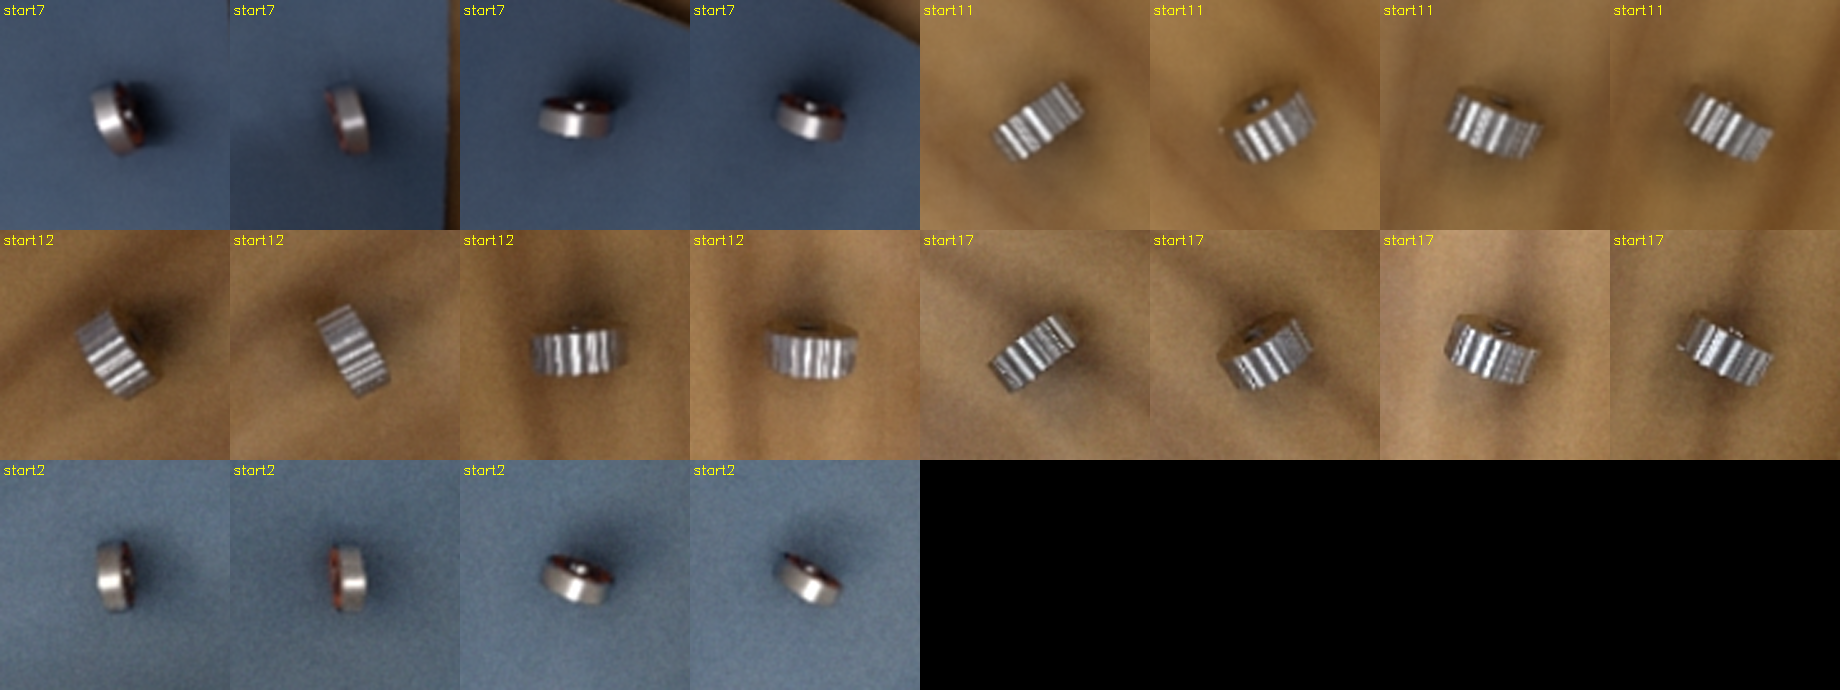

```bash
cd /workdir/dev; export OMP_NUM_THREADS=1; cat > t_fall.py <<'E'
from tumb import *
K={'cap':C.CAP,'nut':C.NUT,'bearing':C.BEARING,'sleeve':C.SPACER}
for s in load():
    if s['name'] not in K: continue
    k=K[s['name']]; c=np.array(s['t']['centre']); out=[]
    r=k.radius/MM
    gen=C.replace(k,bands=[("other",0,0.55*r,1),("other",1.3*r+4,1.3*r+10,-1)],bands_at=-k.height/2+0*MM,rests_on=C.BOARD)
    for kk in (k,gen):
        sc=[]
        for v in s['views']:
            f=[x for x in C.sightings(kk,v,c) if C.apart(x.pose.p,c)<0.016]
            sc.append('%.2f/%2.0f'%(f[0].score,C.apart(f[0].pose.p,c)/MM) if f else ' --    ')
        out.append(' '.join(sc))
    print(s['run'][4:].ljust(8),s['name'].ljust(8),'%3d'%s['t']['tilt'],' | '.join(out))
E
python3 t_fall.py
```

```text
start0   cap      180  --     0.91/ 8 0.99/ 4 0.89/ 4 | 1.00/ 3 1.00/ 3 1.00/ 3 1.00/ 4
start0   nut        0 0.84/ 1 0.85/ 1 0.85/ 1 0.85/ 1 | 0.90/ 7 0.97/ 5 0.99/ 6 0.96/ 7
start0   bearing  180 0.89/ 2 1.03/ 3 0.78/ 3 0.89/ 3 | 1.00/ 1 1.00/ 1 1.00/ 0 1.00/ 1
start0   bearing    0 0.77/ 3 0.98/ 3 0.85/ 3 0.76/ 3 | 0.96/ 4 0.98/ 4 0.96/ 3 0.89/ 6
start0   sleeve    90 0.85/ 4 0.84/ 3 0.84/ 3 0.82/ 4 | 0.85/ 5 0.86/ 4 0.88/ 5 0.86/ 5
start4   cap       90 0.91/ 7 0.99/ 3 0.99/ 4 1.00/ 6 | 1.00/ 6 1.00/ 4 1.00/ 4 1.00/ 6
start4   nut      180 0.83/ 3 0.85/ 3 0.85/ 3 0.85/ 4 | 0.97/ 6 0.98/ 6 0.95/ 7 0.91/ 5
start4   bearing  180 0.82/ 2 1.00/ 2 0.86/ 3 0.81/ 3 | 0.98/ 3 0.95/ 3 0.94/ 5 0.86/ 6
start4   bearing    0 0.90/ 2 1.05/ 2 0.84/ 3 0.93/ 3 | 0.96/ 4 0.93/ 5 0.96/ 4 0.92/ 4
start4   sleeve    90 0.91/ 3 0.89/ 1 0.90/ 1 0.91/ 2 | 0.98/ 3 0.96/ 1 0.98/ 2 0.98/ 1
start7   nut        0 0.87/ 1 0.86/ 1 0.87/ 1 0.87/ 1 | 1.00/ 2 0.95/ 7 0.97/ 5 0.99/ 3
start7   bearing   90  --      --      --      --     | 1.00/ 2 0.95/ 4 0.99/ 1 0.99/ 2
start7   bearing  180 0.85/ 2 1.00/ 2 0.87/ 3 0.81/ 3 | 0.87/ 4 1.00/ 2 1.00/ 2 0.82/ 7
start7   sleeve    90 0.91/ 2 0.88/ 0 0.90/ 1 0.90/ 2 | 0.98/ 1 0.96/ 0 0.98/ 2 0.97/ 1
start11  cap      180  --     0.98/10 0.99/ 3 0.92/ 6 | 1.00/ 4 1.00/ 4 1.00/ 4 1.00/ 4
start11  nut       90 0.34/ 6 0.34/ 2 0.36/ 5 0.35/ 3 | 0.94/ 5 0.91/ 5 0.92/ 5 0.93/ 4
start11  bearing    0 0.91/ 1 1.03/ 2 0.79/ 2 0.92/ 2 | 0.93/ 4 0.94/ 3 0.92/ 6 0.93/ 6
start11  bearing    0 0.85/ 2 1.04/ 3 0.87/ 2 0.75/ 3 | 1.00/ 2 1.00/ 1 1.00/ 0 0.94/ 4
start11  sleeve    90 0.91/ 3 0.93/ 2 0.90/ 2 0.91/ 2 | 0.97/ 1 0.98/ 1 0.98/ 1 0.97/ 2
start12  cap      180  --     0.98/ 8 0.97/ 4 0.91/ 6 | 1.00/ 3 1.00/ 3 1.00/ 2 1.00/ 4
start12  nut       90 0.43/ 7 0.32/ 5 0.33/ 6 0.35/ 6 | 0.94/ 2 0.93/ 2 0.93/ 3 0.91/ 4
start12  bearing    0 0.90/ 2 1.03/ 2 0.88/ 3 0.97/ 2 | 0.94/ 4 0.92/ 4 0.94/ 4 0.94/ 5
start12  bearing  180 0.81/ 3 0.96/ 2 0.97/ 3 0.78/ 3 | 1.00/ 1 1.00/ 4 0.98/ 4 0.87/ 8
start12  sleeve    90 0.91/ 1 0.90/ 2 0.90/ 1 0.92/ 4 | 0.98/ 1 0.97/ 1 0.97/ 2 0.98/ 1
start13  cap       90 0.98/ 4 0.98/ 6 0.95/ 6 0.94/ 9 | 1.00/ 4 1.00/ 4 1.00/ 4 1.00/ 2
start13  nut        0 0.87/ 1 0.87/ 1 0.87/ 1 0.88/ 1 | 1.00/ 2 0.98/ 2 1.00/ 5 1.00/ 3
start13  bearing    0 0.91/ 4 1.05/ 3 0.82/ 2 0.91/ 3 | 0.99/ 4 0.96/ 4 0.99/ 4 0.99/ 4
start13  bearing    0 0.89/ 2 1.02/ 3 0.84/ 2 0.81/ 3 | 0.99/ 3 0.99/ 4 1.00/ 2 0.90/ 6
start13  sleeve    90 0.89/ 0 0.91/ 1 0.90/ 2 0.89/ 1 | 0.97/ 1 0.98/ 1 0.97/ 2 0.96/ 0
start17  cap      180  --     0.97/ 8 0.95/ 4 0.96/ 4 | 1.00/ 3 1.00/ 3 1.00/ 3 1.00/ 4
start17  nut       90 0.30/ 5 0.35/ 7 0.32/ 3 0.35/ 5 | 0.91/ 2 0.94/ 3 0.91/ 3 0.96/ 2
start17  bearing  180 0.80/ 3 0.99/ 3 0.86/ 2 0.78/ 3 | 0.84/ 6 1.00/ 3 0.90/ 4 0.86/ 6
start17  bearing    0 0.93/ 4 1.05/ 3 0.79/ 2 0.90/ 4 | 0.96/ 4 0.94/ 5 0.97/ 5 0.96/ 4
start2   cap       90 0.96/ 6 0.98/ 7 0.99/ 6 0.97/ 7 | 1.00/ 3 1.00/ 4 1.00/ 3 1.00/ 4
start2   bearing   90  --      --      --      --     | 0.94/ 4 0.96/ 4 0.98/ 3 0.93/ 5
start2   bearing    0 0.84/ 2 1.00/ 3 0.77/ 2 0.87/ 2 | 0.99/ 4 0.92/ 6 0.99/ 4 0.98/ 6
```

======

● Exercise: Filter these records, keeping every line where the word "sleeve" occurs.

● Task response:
K={'cap':C.CAP,'nut':C.NUT,'bearing':C.BEARING,'sleeve':C.SPACER}
start0   sleeve    90 0.85/ 4 0.84/ 3 0.84/ 3 0.82/ 4 | 0.85/ 5 0.86/ 4 0.88/ 5 0.86/ 5
start4   sleeve    90 0.91/ 3 0.89/ 1 0.90/ 1 0.91/ 2 | 0.98/ 3 0.96/ 1 0.98/ 2 0.98/ 1
start7   sleeve    90 0.91/ 2 0.88/ 0 0.90/ 1 0.90/ 2 | 0.98/ 1 0.96/ 0 0.98/ 2 0.97/ 1
start11  sleeve    90 0.91/ 3 0.93/ 2 0.90/ 2 0.91/ 2 | 0.97/ 1 0.98/ 1 0.98/ 1 0.97/ 2
start12  sleeve    90 0.91/ 1 0.90/ 2 0.90/ 1 0.92/ 4 | 0.98/ 1 0.97/ 1 0.97/ 2 0.98/ 1
start13  sleeve    90 0.89/ 0 0.91/ 1 0.90/ 2 0.89/ 1 | 0.97/ 1 0.98/ 1 0.97/ 2 0.96/ 0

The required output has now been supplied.